The Lost City of Z - a tale of obsession in the Amazon
by Grann, David
pub. by Doubleday, NY 2005 isbn (for Random House Large Type edition
978-0-7393-2834-7 514 p. total - - maps ahead of text - - photos between p. 306
and 307 - - Acknowledgements p.393 - - A Note on Sources p. 399 - - Notes p. 403 - - Selected
Bibliography p. 465 - - Index p. 489
This is the biographical and adventure story of (British Army) Colonel Percival (Percy)
Harrison Fawcett and his exploration and eventual disappearance in the upper Amazon area of
Brazil. He disappeared in 1925.
David Gann did considerable research and even found some diaries not previously available to
other researchers among the papers kept by one of Faucetts grandchildren.

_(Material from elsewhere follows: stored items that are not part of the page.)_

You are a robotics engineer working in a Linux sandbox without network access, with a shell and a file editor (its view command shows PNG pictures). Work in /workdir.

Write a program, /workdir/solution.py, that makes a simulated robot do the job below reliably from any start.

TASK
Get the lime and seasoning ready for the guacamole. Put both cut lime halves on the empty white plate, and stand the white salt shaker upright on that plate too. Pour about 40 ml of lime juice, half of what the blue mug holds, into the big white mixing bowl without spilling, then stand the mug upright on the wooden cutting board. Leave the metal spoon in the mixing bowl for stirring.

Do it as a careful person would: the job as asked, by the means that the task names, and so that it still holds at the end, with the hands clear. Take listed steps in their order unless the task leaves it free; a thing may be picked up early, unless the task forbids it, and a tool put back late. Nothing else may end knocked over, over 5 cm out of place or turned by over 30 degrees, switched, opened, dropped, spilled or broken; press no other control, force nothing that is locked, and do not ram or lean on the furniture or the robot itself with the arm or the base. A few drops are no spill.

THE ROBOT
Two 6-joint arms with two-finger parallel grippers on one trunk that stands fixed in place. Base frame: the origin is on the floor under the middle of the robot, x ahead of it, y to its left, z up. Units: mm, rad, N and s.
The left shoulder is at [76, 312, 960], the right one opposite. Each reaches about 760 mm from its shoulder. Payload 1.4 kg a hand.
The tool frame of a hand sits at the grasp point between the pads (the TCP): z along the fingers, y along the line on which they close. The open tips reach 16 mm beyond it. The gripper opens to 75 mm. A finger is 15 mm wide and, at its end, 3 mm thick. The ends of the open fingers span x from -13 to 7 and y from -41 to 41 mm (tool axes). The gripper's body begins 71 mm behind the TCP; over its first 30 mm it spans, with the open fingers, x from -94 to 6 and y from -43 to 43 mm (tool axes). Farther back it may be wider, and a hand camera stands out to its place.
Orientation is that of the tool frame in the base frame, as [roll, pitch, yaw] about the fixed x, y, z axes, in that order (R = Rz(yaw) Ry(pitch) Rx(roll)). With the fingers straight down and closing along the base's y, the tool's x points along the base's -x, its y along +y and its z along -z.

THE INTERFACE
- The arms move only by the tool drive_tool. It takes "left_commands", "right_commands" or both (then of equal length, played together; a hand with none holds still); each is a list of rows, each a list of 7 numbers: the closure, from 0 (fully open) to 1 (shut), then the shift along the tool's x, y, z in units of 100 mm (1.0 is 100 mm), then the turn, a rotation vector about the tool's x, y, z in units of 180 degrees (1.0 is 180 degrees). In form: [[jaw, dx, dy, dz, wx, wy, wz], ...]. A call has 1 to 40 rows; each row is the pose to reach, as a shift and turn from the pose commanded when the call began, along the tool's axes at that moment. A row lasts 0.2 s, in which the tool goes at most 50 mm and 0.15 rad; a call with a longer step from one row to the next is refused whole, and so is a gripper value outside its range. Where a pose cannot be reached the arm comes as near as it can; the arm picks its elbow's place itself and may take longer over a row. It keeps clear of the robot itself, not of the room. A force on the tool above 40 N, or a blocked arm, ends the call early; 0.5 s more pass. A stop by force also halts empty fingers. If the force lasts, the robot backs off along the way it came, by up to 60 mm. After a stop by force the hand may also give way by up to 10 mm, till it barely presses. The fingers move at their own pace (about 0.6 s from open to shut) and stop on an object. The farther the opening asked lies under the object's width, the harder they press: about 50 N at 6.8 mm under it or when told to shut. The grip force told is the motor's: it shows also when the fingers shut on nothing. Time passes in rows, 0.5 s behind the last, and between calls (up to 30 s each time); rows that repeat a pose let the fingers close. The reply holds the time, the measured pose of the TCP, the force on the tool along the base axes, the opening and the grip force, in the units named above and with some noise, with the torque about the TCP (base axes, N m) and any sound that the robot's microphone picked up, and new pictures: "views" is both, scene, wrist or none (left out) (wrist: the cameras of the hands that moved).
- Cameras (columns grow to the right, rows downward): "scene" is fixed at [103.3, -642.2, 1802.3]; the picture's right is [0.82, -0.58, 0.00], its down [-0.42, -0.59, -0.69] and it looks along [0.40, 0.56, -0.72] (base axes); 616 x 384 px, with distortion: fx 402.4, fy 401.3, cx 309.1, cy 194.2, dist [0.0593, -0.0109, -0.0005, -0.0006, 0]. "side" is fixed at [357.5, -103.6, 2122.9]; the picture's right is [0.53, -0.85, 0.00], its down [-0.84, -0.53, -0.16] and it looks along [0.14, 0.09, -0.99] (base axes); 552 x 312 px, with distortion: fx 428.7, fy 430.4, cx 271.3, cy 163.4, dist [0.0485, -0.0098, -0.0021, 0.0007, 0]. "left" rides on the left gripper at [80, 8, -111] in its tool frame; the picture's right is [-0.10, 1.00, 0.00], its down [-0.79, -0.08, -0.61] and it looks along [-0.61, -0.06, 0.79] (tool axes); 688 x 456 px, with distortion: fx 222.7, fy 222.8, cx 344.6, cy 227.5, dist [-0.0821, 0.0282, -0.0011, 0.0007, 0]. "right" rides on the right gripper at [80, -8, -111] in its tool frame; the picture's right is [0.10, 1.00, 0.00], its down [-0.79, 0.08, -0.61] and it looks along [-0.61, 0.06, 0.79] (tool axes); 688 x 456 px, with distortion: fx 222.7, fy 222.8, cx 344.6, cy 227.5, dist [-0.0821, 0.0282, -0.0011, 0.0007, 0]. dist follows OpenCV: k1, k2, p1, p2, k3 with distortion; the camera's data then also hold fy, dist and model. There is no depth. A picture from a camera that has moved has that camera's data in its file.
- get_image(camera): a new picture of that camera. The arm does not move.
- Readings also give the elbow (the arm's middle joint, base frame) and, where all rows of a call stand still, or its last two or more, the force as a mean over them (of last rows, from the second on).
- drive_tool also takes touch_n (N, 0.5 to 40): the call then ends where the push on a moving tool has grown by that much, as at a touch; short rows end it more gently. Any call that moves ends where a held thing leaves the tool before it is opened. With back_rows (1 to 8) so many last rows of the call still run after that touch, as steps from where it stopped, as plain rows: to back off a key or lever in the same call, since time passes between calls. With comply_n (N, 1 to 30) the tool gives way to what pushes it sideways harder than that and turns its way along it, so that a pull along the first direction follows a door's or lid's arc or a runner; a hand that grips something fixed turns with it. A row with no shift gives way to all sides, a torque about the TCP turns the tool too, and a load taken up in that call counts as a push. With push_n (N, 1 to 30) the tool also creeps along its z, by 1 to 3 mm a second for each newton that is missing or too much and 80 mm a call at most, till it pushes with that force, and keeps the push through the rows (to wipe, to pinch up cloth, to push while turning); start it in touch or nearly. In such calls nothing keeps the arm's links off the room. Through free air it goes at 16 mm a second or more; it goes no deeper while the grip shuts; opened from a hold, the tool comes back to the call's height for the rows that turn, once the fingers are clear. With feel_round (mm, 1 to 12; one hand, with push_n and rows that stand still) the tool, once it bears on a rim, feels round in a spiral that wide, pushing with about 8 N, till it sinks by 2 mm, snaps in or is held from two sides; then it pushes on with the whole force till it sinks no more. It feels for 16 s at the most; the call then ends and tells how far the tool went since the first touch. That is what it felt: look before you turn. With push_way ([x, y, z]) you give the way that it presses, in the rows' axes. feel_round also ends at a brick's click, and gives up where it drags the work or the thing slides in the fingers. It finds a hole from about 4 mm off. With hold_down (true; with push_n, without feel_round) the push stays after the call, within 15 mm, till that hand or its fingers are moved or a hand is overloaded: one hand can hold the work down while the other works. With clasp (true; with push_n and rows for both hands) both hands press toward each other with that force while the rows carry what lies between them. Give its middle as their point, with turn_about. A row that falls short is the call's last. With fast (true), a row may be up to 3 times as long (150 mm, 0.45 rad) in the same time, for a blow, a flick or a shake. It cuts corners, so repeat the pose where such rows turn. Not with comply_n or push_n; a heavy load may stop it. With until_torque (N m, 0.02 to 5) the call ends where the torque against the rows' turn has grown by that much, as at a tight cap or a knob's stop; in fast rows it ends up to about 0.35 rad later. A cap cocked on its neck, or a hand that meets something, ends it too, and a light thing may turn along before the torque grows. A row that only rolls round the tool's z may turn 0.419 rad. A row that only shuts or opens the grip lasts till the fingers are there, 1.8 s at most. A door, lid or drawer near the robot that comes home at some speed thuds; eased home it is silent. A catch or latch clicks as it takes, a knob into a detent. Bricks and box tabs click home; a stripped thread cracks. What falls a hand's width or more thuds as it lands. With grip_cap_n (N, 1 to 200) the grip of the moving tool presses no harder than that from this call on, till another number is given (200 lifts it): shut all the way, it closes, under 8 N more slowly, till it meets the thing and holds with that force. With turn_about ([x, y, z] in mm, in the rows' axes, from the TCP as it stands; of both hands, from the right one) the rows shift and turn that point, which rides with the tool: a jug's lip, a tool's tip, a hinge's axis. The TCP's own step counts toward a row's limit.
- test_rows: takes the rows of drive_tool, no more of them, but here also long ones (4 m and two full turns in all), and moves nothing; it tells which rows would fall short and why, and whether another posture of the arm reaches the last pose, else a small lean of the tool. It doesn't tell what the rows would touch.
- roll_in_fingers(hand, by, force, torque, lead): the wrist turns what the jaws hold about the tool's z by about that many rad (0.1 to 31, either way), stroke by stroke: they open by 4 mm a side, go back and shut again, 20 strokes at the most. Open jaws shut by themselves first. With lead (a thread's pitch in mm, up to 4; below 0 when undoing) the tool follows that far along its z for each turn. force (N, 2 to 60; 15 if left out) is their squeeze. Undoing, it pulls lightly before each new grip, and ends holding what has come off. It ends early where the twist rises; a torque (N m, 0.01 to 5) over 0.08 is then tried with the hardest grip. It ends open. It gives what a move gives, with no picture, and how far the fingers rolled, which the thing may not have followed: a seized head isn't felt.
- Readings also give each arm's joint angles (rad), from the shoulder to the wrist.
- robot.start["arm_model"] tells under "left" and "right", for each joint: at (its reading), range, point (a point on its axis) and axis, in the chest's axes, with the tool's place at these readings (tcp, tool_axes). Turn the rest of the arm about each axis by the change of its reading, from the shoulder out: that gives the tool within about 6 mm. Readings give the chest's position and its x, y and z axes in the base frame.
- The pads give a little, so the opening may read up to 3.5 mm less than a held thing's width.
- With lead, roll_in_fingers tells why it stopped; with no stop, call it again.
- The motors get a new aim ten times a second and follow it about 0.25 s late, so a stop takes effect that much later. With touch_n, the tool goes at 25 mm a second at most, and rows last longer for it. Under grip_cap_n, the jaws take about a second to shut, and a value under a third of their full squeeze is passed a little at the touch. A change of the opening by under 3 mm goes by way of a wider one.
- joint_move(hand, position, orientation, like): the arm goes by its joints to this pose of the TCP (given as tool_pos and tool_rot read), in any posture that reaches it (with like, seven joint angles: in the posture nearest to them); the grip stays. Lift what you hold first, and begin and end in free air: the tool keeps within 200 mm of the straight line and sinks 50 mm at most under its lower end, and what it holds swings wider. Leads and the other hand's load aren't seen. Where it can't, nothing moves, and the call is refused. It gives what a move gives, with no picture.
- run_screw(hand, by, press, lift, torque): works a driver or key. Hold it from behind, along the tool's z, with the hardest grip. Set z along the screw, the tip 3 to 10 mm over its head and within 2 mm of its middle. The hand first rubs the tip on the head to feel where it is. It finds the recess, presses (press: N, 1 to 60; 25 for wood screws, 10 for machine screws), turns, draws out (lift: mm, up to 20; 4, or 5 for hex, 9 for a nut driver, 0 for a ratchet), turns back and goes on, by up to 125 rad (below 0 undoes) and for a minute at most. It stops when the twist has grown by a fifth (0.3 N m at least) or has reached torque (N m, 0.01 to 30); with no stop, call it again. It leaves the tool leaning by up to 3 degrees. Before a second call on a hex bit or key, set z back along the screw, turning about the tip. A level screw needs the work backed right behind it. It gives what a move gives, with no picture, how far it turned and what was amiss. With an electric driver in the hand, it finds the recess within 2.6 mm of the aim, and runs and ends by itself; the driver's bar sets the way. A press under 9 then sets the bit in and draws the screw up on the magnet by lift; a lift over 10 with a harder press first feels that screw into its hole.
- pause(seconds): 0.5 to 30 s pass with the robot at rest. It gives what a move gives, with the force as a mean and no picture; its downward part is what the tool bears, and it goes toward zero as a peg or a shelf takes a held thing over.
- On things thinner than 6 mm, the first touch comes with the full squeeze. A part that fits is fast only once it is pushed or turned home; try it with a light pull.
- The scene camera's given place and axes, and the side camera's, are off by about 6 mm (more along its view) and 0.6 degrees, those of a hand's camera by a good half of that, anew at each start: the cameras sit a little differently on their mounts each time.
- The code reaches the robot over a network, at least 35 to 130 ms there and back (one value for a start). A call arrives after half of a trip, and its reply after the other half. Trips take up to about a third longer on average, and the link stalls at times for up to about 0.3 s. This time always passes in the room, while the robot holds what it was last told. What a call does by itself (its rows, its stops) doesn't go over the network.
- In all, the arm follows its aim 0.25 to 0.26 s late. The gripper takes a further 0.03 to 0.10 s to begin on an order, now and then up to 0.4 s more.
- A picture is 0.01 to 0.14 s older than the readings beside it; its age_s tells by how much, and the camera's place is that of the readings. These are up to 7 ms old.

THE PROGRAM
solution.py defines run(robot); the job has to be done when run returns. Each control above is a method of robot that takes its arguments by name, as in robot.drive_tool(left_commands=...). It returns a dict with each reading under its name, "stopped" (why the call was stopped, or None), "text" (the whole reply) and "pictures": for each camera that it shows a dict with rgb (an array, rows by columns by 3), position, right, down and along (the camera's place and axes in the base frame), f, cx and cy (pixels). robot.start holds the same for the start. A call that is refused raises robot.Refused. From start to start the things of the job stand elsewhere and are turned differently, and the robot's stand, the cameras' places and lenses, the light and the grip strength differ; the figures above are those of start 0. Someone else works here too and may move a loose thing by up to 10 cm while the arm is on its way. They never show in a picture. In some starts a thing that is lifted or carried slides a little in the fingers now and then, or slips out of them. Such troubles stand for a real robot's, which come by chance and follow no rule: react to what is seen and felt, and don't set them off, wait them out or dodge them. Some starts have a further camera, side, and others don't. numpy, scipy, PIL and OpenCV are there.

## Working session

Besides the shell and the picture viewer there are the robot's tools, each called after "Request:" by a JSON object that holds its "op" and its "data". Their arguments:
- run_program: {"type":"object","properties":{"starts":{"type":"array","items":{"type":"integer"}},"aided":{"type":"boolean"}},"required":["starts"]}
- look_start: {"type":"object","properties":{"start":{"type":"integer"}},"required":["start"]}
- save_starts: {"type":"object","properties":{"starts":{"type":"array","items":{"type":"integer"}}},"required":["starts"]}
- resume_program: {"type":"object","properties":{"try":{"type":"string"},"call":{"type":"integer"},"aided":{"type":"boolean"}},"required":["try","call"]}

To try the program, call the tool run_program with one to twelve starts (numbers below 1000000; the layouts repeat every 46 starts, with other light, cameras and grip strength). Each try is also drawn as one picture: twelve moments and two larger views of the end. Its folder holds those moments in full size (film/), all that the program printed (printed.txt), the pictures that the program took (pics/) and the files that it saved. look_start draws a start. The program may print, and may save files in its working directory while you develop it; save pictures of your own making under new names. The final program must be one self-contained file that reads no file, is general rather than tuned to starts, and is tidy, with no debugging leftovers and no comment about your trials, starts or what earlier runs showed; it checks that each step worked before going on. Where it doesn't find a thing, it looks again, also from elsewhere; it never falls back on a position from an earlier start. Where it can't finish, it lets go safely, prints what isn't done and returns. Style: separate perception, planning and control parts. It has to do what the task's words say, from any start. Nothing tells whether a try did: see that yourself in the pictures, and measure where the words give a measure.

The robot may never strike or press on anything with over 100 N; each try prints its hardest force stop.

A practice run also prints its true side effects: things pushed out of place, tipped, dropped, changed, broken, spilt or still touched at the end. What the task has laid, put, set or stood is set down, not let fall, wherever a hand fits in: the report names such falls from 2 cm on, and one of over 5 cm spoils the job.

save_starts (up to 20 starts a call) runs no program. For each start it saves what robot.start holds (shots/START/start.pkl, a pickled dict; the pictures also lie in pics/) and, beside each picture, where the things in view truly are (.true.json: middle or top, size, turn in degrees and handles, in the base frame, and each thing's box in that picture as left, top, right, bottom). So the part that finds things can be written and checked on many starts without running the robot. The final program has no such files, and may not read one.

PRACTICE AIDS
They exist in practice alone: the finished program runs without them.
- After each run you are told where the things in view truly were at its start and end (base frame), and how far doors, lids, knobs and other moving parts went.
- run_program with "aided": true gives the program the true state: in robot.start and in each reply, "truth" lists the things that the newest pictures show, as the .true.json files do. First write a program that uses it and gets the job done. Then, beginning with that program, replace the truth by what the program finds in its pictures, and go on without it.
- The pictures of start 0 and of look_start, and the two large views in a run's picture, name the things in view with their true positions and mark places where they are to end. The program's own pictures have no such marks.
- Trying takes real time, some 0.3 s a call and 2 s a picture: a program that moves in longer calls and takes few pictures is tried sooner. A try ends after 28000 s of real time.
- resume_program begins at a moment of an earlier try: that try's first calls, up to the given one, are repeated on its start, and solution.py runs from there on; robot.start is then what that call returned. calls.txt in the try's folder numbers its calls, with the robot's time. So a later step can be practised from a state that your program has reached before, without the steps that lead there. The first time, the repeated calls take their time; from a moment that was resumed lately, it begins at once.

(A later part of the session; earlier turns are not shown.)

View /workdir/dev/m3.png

Faucett was an army officer assigned to Ceylon, while there became enthusiastic about exploring
in tropical areas. He also met his wife, daughter of a locally stationed Englishman there.
He volunteered for an expedition, requested by the Brazilian and Bolivian governments to
explore and determine the border between their countries. This border was in the jungle on the
eastern side of the Andes mountains. He led the expedition in 1907-1908 in extremely dangerous
conditions. He managed to complete it in a single year though 2 years had been allotted for the
project.
After that Faucett got enthused about Amazonian exploration, did a lot of research including
discovering what the early Spanish and Portuguese explorers reported. In 1914 at the end of one
of his explorations he discovered that England was at war. He immediately returned and resumed
his military position and distinguished himself as an officer in the artillery. After the war
funding was minimal, but he persisted in doing more Amazonian exploration. One in 1921 ended
unsatisfactorily. He returned to his wife and family who at that time were living in
California, USA. They were very poor at the time. Faucett got together what he could and with
his son Jack and the sons friend Raleigh Rimell went on his final expedition in 1925. This
expedition traveled deep into the Mato Grosso, the part of the Amazon jungle on the SW side of Brazil and
disappeared. Several expeditions were sent to find them over a period of over 80 years. Non
found Faucett, son friend. Several disappeared themselves, many others died. One as late as
1998 barely escaped with their lives. David Grann, the author, went on his own minor expedition
and had modest luck, even finding an elderly person who may have remembered the Faucett
expedition passing through. Another group suggested that they passed by them and against that
groups leaders advice went in the direction of a fierce tribe who surely killed them.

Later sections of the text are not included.